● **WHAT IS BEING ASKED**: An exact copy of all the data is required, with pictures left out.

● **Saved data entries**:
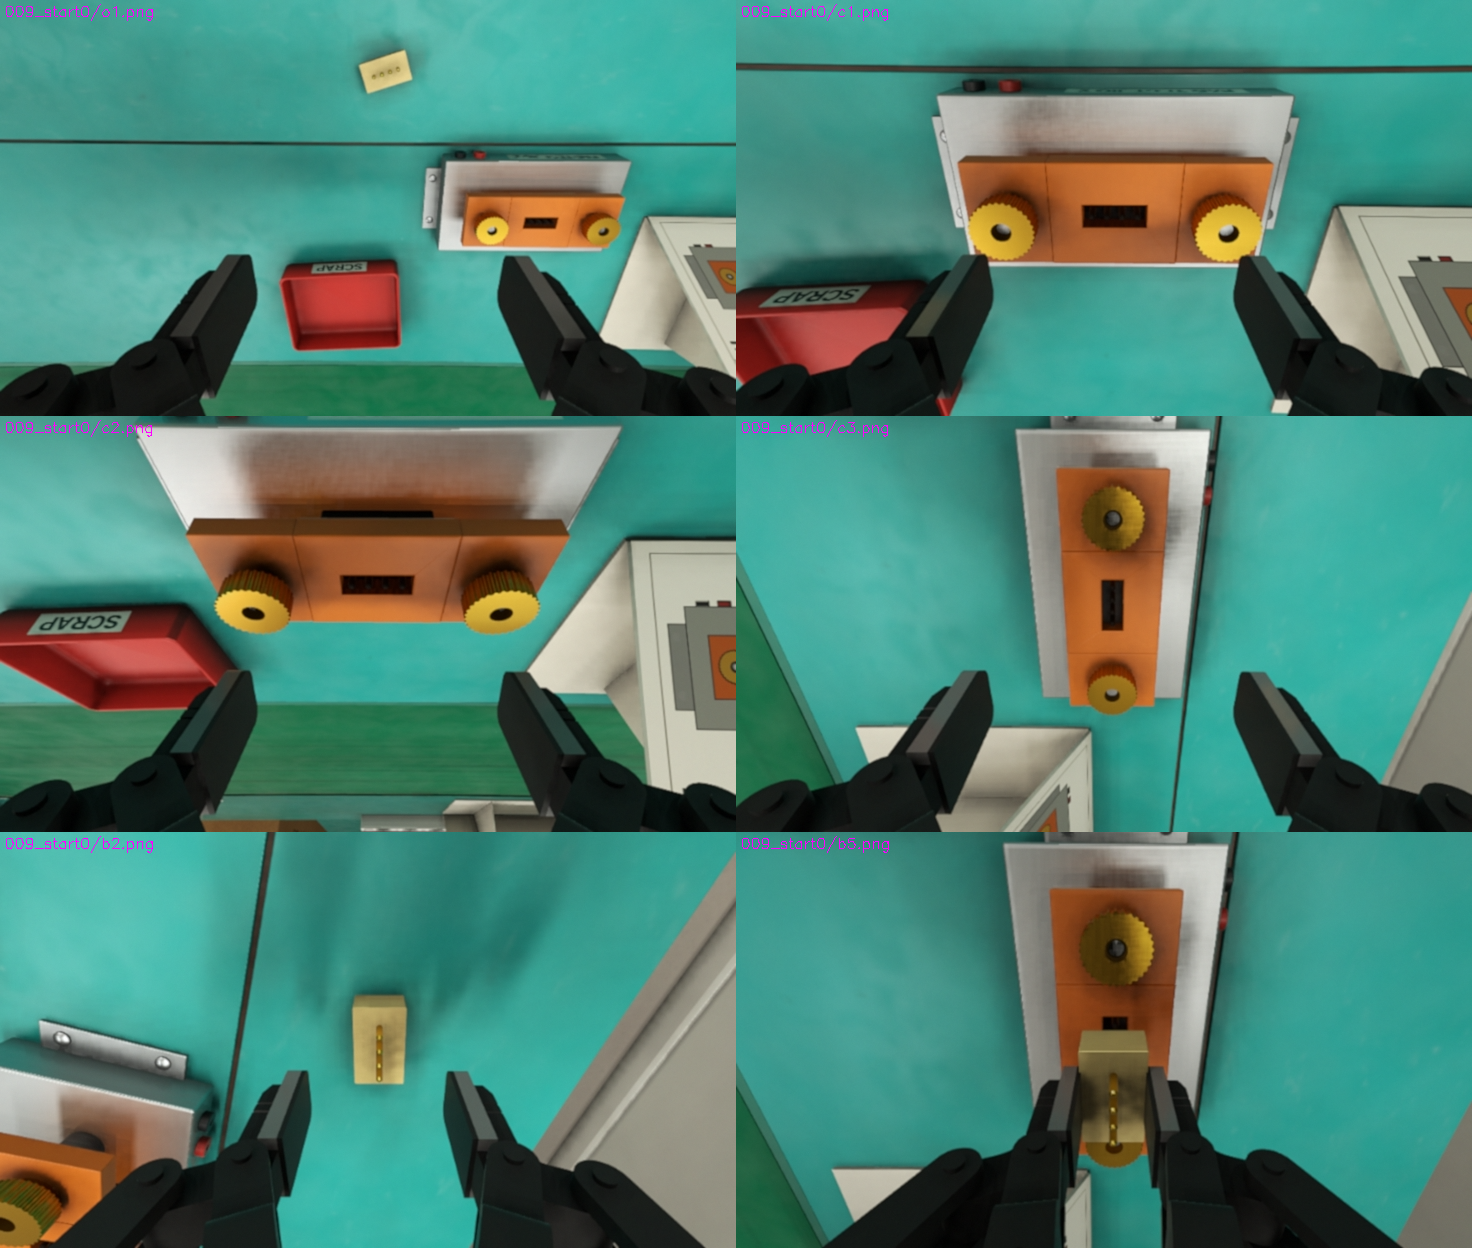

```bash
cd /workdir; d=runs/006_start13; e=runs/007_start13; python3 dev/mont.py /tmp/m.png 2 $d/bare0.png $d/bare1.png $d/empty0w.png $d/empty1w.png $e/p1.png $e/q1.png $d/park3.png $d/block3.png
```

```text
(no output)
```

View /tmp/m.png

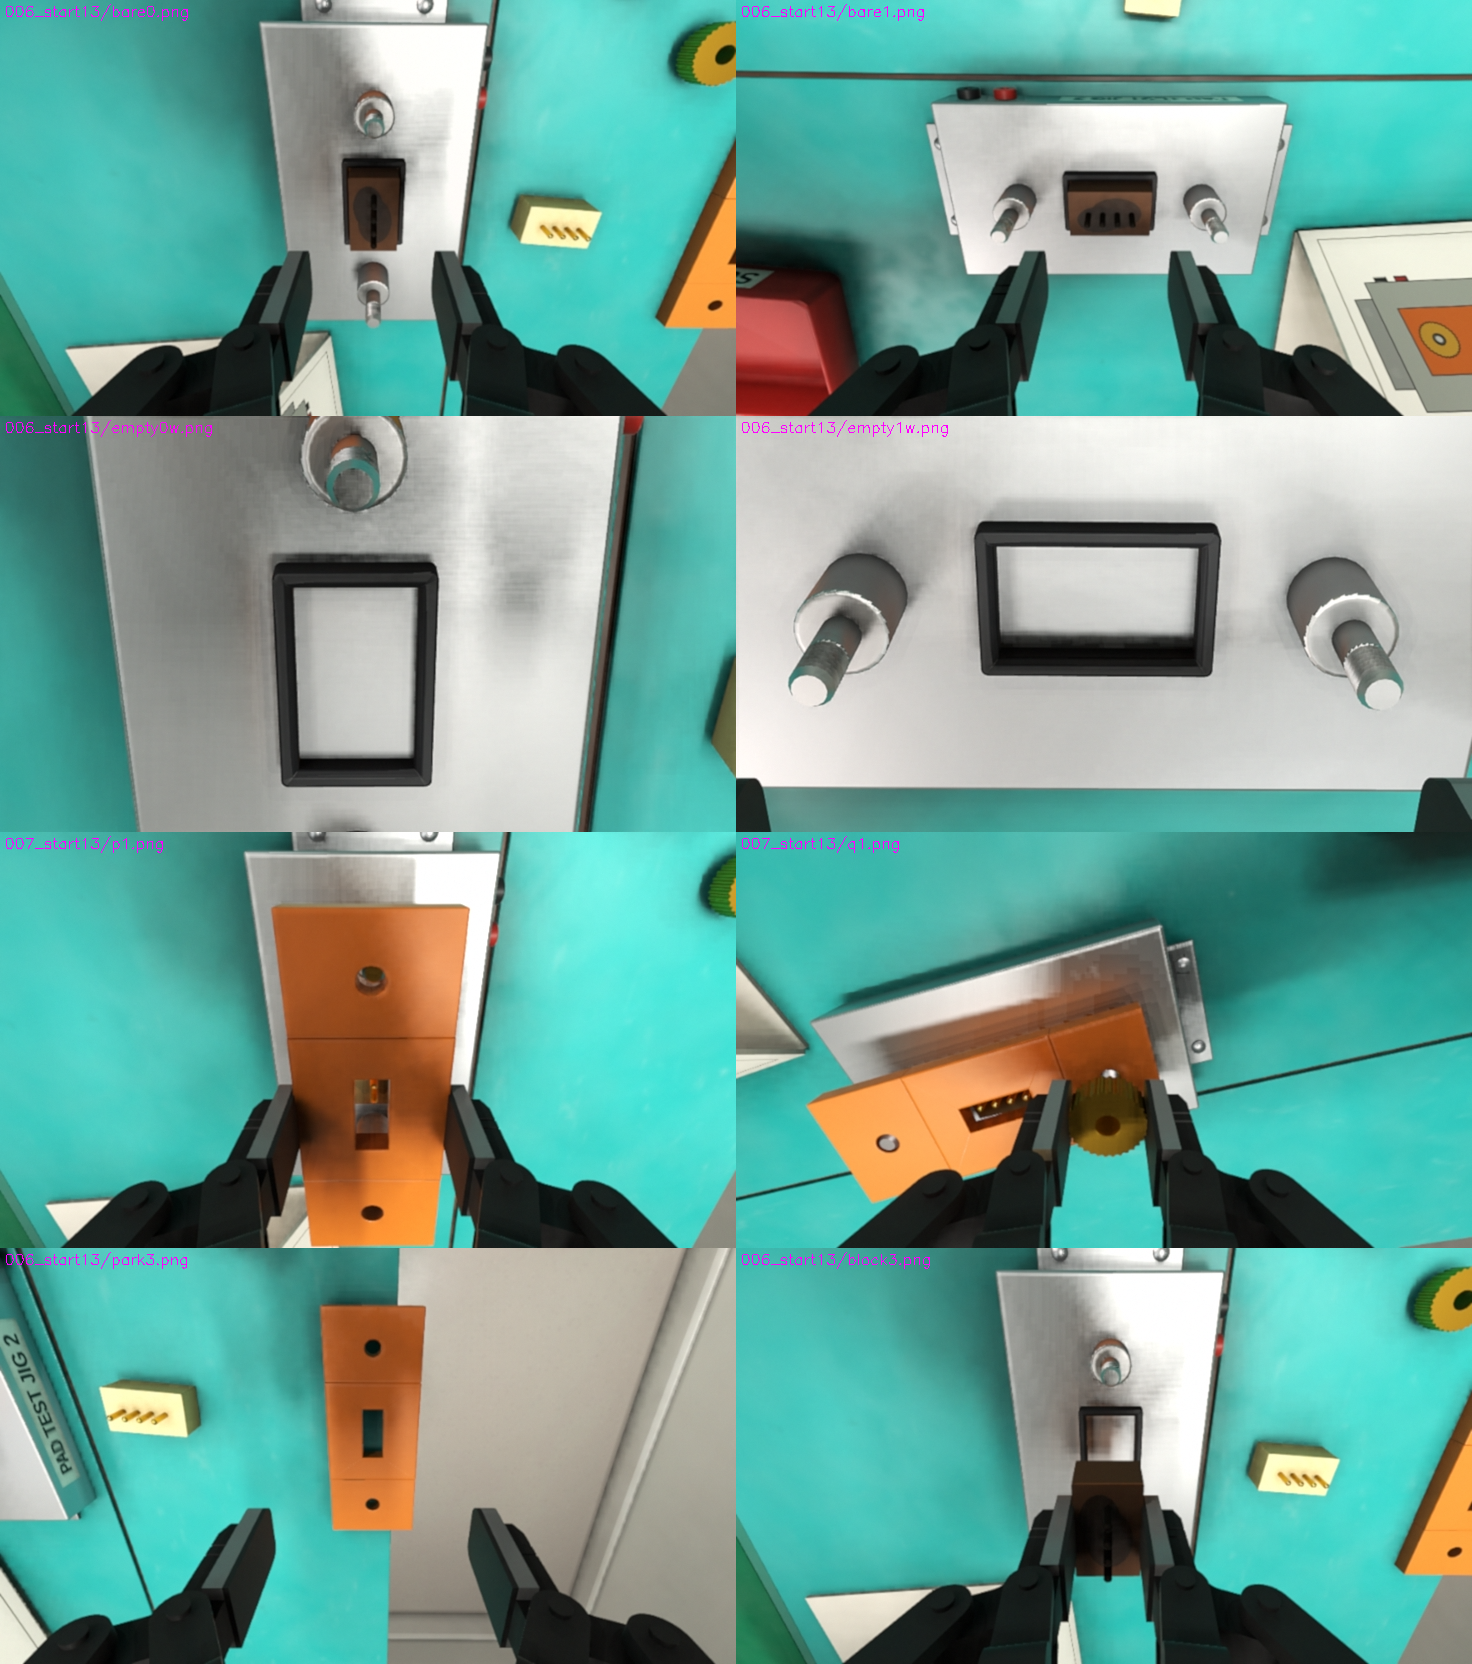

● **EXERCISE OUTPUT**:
```bash
cd /workdir; d=runs/006_start13; e=runs/007_start13; python3 dev/mont.py /tmp/m.png 2 $d/bare0.png $d/bare1.png $d/empty0w.png $d/empty1w.png $e/p1.png $e/q1.png $d/park3.png $d/block3.png
```

```text
(no output)
```

View /tmp/m.png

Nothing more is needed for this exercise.